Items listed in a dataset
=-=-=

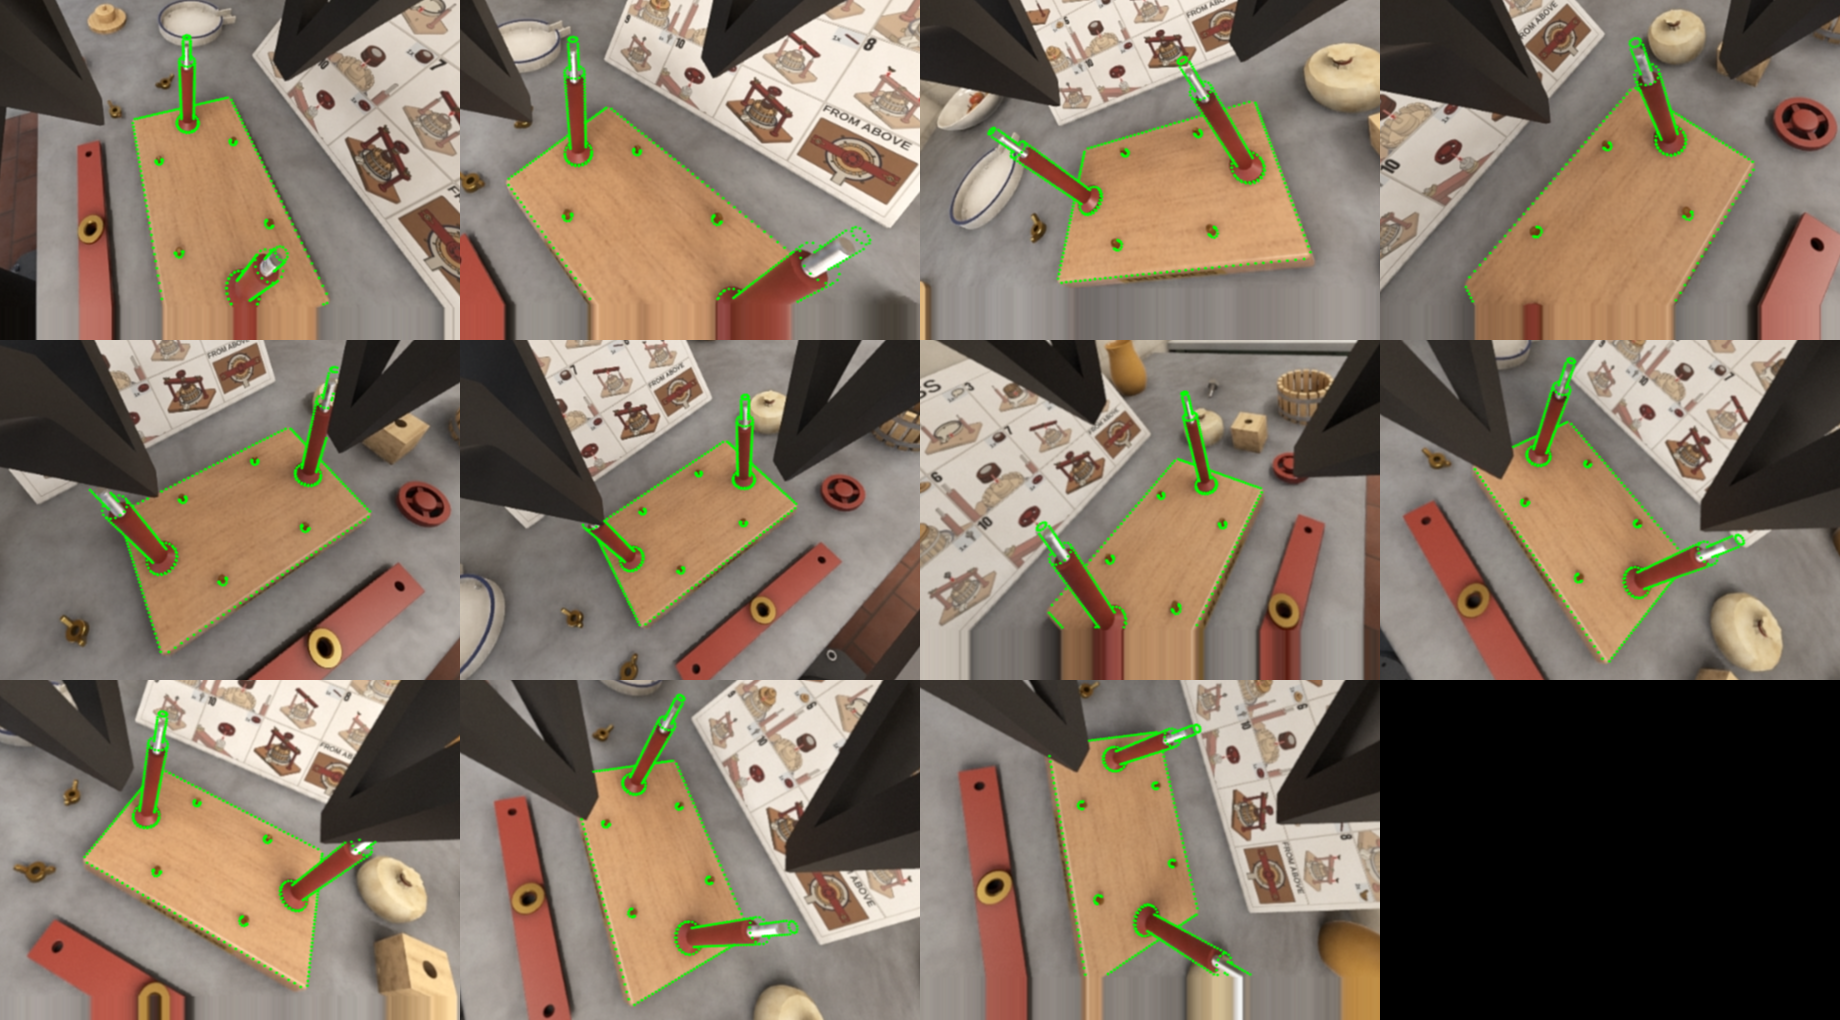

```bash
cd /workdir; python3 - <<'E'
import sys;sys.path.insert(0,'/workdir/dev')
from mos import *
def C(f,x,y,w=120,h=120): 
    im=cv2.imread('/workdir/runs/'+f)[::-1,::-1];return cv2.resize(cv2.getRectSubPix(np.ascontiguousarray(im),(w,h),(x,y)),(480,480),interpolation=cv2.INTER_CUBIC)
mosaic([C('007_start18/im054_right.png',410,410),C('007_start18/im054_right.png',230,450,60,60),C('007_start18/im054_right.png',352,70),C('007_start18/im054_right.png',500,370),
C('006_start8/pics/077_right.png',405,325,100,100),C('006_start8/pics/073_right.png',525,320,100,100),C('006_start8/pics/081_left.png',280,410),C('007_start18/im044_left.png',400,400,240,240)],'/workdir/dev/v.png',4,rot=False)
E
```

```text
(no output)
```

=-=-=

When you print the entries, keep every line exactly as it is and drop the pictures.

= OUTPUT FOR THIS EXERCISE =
```bash
cd /workdir; python3 - <<'E'
import sys;sys.path.insert(0,'/workdir/dev')
from mos import *
def C(f,x,y,w=120,h=120): 
    im=cv2.imread('/workdir/runs/'+f)[::-1,::-1];return cv2.resize(cv2.getRectSubPix(np.ascontiguousarray(im),(w,h),(x,y)),(480,480),interpolation=cv2.INTER_CUBIC)
mosaic([C('007_start18/im054_right.png',410,410),C('007_start18/im054_right.png',230,450,60,60),C('007_start18/im054_right.png',352,70),C('007_start18/im054_right.png',500,370),
C('006_start8/pics/077_right.png',405,325,100,100),C('006_start8/pics/073_right.png',525,320,100,100),C('006_start8/pics/081_left.png',280,410),C('007_start18/im044_left.png',400,400,240,240)],'/workdir/dev/v.png',4,rot=False)
E
```

```text
(no output)
```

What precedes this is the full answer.